Porque el problema no es la escasez de recursos. Es su quietud. La verdadera división social hoy ya no es sólo entre ricos y pobres, sino entre quienes heredan el capital y quienes tienen que construirlo todo desde cero. Cualquiera que nazca en una familia con propiedades o activos financieros comienza con una ventaja estructural que a menudo ninguna retórica sobre el mérito puede compensar. Quienes se van sin nada se encuentran frente a un mercado laboral con poco crecimiento salarial y mucha incertidumbre. Es una sociedad que se parece cada vez menos a un capitalismo dinámico y cada vez más a una sociedad patrimonial, donde el pasado pesa más que el futuro y donde los ingresos cuentan más que la iniciativa.
Por supuesto, las responsabilidades son extensas. En primer lugar, la política, que alimentó este equilibrio: sobre todo, los gobiernos de izquierda prometieron la redistribución como respuesta universal y pospusieron reformas que podrían haber liberado energía, simplificado las reglas y alentado la inversión. El resultado es un sistema que impone mucho, protege mucho, pero genera poco crecimiento. Italia vive con una carga fiscal del 42,6% y con un gasto público que absorbe alrededor de la mitad de la riqueza producida. Si el tamaño del Estado fuera suficiente para generar desarrollo, seríamos un éxito. Por el contrario, la productividad se está estancando, los salarios reales aumentan menos que en otros lugares y los jóvenes siguen buscando oportunidades fuera del país.
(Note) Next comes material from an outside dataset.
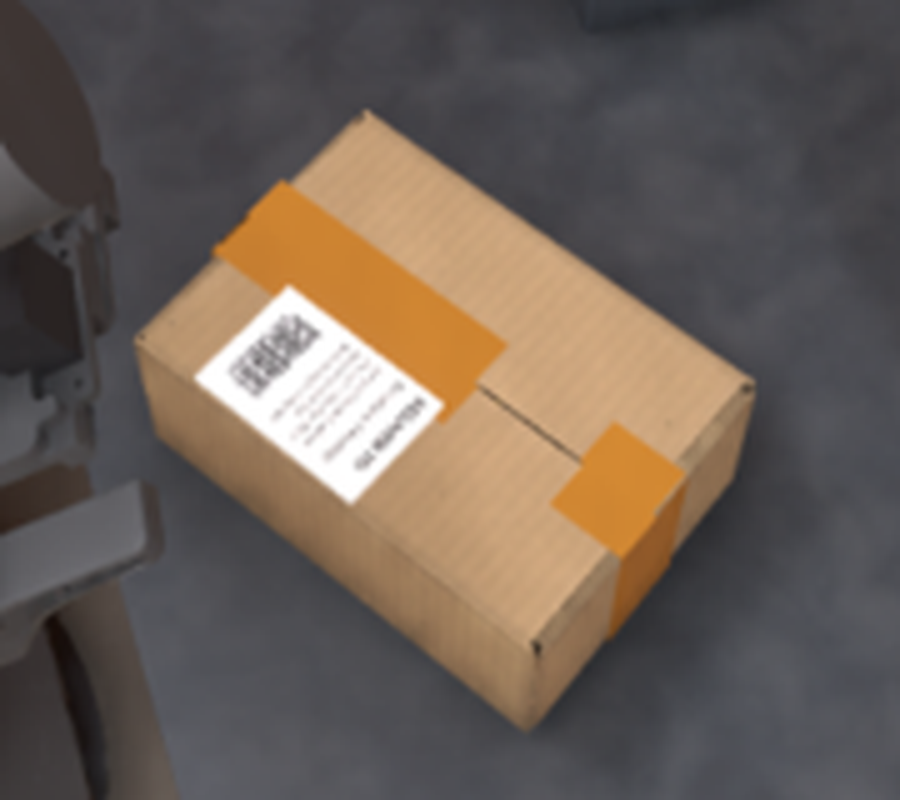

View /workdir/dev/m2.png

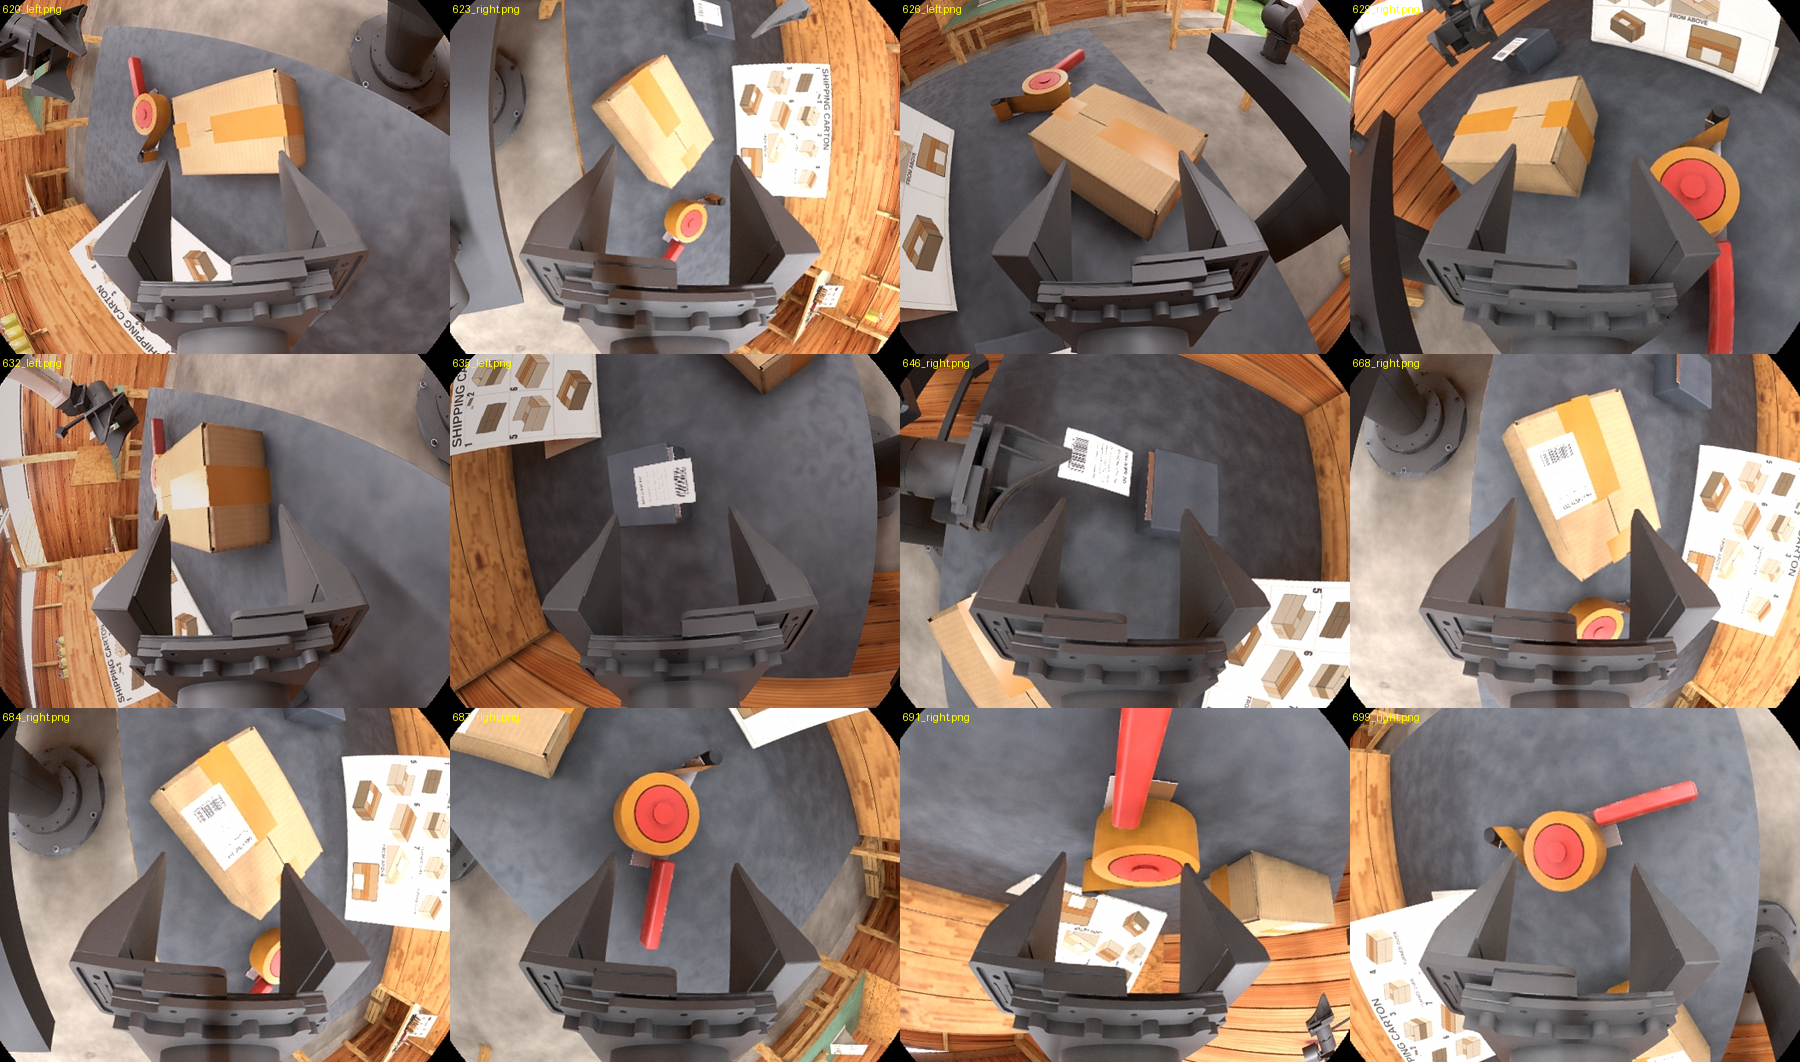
Entonces el problema no es la cantidad de riqueza. Ésta es la cualidad de la confianza. Los italianos no inmovilizan sus ahorros por egoísmo, sino porque perciben el futuro como inestable. Las reglas cambian con demasiada frecuencia, la burocracia sigue siendo compleja, la justicia es lenta y las relaciones entre las autoridades tributarias y los contribuyentes son conflictivas. En este contexto, el ahorro se convierte en una forma de seguro contra la incertidumbre. Pero una economía que transforma la prudencia en inmovilidad pierde velocidad, y una sociedad que pierde velocidad deja de generar oportunidades: cuanto menos invertimos, menos arriesgamos, cuanto menos contratamos, menos oportunidades nacen.
El resultado es un país que acumula riqueza privada pero lucha por transformarla en un futuro colectivo. Seguimos describiéndonos como un país empobrecido, aunque somos un país que ha dejado de creer en la transformación de su riqueza. El verdadero problema no es la deuda pública, sino el crédito que los italianos han dejado de dar a su futuro. Por lo tanto, la pregunta inevitable sigue sin respuesta: ¿estamos realmente seguros de que el problema de Italia son los ricos, o es el hecho de que cada vez es más difícil enriquecerse trabajando, innovando y asumiendo riesgos, mientras que es cada vez más fácil hacerlo mediante la herencia?
Si ésta es la respuesta, la cuestión no es sólo económica. Se trata de movilidad social, confianza y cultura. Lejos de las estúpidas consignas lanzadas por los Landini, los Conte, los Bonelli y los Fratoianni, que no construyen nada y sólo sirven para alimentar ilusiones.
Porque una nación puede vivir con años de bajo crecimiento y alta deuda; pero cuando deja de creer que el mérito puede transformarse en bienestar, poco a poco deja de creer en su propio futuro. Y es entonces cuando la riqueza deja de ser un recurso: sólo se convierte en un recuerdo del pasado.